Kevin Spacey was by no means her equal, but perhaps he was devoting his energy to keeping his wrist level, haw haw. He was fine at times and overly fussy at times. I guess I'm just not that keen on him, and the role is a beast anyway, full-on nervous breakdowns to be had. His desperation was the more tiring for the want of nuance, though. O'Neill without some serious actorial invention is awfully emphatic.

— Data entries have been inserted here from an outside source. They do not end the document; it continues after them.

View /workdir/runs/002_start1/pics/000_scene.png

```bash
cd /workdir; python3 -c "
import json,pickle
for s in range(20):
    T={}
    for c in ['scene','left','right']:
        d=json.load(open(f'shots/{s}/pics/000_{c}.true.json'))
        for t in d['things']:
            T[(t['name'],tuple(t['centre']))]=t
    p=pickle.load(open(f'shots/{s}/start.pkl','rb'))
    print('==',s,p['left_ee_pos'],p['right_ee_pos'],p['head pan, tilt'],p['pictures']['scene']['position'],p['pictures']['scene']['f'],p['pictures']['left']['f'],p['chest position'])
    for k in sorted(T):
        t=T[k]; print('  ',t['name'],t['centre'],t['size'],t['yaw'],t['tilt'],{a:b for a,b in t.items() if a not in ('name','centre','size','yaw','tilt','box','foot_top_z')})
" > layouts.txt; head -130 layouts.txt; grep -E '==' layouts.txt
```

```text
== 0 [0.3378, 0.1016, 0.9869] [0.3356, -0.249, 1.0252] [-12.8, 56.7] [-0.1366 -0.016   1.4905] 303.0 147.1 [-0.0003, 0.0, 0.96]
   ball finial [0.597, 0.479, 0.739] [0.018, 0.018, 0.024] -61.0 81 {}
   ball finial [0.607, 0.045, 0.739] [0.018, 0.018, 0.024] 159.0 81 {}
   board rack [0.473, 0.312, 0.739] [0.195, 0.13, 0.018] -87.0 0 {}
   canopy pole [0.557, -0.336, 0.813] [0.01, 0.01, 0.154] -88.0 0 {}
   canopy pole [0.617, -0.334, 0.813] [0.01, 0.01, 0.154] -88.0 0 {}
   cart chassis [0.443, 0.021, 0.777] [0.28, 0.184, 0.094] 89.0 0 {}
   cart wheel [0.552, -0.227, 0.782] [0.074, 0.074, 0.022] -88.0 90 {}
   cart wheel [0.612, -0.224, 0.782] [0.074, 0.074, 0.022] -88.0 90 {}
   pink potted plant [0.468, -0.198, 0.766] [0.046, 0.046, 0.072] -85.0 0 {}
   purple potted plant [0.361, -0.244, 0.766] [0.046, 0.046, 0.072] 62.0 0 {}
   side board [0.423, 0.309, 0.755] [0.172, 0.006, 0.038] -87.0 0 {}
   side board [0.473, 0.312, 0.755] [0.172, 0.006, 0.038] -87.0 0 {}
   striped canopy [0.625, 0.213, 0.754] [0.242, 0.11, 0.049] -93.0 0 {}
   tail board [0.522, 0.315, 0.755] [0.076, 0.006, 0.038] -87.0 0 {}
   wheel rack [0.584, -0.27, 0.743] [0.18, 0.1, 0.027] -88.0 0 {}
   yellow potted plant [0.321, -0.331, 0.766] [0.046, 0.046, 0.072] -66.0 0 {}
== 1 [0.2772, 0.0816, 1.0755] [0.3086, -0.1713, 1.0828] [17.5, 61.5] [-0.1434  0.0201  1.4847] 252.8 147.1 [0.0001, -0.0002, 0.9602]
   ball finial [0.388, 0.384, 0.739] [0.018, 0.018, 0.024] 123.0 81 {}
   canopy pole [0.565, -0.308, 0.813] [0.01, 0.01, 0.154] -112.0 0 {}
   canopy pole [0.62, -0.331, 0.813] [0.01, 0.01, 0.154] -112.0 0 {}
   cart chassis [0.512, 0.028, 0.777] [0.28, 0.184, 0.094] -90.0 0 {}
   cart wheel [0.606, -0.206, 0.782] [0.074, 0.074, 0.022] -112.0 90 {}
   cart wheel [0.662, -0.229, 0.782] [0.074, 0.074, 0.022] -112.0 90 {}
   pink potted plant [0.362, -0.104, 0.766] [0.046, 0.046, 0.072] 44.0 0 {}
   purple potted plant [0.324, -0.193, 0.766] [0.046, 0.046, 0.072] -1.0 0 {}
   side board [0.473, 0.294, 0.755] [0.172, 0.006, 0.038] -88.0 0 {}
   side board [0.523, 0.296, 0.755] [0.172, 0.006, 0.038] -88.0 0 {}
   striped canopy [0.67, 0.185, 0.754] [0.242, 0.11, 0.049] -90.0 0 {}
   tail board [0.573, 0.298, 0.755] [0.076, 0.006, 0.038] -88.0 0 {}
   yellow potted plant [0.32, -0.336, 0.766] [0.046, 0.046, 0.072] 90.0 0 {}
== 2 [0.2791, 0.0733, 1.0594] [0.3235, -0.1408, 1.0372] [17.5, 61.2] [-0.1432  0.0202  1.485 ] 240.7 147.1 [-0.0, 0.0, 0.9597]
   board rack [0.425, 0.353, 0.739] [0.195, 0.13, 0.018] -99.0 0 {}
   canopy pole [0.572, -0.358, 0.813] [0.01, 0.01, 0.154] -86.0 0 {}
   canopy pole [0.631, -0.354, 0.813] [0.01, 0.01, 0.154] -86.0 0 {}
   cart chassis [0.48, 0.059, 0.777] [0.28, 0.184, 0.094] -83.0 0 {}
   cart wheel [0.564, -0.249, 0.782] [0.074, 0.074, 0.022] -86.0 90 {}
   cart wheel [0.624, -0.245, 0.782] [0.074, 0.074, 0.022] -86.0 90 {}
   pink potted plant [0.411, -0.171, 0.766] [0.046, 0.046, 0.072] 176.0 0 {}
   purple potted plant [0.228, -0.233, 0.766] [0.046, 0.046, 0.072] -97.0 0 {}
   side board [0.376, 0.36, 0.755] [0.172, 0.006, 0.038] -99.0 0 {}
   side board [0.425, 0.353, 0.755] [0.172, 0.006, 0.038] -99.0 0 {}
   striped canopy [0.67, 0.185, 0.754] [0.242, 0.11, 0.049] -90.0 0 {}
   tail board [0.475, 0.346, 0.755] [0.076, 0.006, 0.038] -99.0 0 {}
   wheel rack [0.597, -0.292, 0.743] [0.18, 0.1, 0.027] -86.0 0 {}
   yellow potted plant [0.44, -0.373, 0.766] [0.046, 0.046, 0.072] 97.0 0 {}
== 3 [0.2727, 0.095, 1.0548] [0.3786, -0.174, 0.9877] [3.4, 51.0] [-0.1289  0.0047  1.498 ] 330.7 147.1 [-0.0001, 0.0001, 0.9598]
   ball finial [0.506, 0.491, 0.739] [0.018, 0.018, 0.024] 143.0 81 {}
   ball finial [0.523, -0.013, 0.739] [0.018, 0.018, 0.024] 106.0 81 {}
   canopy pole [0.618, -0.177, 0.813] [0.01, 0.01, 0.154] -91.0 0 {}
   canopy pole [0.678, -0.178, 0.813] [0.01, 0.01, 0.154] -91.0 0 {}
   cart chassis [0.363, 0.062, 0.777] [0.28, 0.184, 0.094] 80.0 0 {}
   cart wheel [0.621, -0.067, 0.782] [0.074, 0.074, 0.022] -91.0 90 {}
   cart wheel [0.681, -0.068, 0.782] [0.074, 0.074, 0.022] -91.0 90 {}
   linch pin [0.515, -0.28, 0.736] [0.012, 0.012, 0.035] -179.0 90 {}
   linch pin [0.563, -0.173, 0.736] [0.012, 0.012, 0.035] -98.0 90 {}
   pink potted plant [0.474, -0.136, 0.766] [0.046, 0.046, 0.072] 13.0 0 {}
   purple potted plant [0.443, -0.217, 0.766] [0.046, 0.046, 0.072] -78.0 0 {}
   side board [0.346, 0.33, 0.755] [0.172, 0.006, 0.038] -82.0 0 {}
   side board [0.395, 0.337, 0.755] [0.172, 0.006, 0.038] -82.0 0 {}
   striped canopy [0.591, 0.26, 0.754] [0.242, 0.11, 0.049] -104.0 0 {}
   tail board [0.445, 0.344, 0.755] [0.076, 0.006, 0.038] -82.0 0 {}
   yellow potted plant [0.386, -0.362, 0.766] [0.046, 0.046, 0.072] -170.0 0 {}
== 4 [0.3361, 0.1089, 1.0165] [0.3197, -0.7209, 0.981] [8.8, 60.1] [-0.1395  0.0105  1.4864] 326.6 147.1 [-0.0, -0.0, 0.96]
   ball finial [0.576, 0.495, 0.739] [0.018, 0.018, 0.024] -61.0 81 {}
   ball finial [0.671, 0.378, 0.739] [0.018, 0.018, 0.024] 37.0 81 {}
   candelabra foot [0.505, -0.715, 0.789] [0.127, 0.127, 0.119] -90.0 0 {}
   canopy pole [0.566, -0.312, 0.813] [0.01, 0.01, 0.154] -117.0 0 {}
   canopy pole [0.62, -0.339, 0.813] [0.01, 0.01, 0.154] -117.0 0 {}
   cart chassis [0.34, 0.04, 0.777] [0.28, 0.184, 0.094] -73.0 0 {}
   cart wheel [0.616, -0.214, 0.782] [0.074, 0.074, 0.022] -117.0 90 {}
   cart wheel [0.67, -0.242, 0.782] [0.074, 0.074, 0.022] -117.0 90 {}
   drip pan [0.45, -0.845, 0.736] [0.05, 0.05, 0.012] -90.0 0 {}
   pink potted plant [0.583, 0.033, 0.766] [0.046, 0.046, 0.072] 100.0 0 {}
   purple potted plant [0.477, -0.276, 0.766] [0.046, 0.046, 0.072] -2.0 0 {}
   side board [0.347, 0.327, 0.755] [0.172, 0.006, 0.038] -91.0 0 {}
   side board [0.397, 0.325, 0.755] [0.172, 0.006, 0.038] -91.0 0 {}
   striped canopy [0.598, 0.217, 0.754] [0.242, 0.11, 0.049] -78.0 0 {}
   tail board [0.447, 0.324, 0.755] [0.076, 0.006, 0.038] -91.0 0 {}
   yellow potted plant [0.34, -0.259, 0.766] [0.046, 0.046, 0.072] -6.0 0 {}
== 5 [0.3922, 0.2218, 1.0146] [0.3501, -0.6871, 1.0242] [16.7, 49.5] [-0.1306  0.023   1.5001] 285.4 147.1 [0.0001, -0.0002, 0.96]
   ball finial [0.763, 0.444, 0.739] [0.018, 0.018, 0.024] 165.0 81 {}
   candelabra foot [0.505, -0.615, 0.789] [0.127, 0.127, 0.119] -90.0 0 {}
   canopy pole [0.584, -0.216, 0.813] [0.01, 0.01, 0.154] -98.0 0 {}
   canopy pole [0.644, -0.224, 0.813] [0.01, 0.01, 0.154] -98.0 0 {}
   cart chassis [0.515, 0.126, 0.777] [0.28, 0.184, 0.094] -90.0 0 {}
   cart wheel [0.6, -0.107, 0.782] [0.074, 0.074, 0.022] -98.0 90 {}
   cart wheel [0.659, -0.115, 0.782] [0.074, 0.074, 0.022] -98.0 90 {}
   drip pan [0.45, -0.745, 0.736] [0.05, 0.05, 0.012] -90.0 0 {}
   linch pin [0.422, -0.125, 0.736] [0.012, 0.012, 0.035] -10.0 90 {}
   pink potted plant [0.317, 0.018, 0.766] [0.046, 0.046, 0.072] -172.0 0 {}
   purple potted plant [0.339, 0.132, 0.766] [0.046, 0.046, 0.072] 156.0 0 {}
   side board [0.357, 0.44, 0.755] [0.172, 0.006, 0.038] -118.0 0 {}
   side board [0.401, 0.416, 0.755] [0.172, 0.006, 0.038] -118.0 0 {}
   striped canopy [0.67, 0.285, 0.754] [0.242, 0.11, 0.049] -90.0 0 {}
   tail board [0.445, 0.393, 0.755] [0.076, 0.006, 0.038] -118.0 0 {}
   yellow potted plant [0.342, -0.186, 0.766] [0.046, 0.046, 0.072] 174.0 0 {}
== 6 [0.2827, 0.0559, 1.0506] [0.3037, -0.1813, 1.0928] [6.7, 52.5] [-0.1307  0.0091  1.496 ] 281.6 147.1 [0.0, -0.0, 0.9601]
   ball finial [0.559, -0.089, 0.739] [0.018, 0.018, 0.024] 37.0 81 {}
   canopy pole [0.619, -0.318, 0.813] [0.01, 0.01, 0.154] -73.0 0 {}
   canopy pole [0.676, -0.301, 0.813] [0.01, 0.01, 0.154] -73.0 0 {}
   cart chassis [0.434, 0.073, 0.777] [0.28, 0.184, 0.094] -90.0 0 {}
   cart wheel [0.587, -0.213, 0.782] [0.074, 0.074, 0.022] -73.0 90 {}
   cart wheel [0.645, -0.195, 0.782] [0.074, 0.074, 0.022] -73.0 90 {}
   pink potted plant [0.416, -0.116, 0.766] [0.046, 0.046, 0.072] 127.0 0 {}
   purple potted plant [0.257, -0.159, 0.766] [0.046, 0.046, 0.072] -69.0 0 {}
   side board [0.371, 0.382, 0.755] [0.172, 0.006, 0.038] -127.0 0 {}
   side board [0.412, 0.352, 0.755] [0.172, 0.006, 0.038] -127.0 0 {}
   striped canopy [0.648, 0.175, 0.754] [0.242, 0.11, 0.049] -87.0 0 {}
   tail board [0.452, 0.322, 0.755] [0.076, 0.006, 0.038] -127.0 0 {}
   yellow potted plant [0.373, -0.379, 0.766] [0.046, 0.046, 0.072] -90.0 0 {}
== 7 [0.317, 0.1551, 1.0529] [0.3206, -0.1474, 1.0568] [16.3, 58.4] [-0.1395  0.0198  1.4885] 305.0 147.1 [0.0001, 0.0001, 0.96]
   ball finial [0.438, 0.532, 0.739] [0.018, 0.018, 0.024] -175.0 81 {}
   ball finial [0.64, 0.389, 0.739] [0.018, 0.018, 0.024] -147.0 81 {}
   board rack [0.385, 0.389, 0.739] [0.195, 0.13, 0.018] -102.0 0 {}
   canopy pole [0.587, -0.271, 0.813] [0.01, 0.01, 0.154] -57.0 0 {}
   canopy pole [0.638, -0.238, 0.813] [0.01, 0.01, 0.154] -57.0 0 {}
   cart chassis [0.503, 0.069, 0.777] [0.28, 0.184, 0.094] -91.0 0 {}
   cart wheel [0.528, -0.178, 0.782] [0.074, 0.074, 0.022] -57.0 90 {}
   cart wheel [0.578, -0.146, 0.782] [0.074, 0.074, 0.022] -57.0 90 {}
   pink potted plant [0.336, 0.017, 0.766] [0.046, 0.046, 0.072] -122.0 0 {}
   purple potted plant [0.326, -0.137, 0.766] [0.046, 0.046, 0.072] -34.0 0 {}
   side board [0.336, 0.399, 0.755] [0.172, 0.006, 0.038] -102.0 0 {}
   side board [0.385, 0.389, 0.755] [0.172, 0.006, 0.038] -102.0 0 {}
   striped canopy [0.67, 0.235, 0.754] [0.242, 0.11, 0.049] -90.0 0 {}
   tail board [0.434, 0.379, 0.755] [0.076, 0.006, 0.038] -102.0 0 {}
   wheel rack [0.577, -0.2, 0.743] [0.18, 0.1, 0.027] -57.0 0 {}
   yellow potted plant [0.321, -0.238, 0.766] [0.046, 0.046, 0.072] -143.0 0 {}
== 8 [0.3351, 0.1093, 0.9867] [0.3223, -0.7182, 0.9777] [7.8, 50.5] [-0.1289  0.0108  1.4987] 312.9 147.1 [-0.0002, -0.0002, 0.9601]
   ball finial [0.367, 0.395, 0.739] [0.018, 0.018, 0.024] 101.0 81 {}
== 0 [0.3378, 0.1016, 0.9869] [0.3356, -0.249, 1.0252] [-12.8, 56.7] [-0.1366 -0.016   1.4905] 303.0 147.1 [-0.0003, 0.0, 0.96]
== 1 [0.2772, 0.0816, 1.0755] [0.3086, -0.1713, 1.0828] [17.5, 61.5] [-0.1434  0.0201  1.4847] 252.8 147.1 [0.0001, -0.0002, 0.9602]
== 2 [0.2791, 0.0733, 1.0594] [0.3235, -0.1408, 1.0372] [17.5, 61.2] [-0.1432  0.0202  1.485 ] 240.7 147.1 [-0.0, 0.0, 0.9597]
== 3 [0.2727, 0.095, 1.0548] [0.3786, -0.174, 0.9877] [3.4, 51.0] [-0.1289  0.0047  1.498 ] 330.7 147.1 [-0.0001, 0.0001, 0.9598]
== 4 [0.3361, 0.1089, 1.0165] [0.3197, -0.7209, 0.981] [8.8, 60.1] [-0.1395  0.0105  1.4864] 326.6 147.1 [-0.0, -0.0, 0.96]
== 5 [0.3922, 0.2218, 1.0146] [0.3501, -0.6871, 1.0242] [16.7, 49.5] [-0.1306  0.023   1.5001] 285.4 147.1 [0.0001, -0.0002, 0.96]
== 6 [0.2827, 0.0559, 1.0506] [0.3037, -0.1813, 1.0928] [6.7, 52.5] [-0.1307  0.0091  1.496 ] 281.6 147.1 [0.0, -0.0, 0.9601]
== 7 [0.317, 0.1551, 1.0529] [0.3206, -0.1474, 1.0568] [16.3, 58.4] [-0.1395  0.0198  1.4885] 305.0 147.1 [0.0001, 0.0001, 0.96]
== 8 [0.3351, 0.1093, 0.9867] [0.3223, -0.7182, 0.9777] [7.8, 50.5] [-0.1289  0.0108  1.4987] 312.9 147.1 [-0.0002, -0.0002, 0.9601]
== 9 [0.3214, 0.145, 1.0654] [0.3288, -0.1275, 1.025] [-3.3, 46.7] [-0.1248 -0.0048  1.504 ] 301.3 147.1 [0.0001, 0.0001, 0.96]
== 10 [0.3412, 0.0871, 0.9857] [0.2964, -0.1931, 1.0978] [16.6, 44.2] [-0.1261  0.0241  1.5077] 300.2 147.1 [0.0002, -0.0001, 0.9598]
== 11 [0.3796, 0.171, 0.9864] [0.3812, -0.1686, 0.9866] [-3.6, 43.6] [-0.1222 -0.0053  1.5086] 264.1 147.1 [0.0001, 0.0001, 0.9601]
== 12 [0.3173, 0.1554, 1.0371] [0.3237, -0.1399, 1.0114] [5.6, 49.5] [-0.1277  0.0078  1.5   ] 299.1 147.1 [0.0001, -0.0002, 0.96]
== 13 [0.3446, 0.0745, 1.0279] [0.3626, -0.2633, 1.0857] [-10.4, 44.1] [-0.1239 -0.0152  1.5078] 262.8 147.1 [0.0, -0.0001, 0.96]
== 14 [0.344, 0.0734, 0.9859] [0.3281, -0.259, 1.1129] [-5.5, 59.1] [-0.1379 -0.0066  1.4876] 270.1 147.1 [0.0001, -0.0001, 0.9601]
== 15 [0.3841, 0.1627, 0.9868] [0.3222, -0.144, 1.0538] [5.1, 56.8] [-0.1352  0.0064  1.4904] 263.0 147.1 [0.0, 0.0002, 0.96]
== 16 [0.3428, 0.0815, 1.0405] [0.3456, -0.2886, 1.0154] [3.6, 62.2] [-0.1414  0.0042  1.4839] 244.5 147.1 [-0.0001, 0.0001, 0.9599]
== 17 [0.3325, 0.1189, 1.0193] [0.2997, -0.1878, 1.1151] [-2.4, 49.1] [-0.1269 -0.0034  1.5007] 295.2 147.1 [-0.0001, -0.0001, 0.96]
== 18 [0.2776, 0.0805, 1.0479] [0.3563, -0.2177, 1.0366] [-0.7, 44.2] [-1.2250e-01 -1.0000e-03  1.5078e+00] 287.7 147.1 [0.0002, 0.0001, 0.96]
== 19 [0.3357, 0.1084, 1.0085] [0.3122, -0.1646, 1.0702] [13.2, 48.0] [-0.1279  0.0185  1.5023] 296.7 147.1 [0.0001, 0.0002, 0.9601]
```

The strangest thing is they had all this slide guitar in the fairly obtrusive score and fluffy clouds and sort of deeply blue lighting, and despite the fact that I found the set pretty excellent, it kept bugging me that they seemed to have located Connecticut next to Arizona.

And tomorrow or the next day I'll try and blab about Spring Awakening, and Who I Want to Win What.

*Mr. Guare, it is safe to say, would have clutched his head in consternation over the working water pump in the Moon set. But I'm not him, and I thought it was neat.

4 comments:

La Cieca said...

I seem to recall the same bit of business (with the Bible and the Darwin book) performed by Spencer Tracy at the end of the "Inherit the Wind" film. So maybe it's a stage direction in the script?

Maury D'annato said...

I did wonder about that. Doug Hughes is now entitled to box my ears.

jondrytay said...

I saw 'Moon' at the Old Vic, and I think Spacey's performance was one of the most incredible stage performances it's ever been my privilege to see. Best was OK, but she just doesn't have the voice for a part like that- she got unpleasantly hooty at times of high emotion. Kind of like a bad countertenor having a crack at 'Che Faro'.

Anonymous said...

I seem to remember Tracy sort of slamming the two books together, in an attempt to wake up the audience, perhaps. Also, he and Fredric March upstaged each other like mad, which is still the best part of the movie ( March working his paper fan, Tracy picking his nose). Gene Kelly is hilariously miscast as the H.L. Mencken character, but then, who wouldn't be?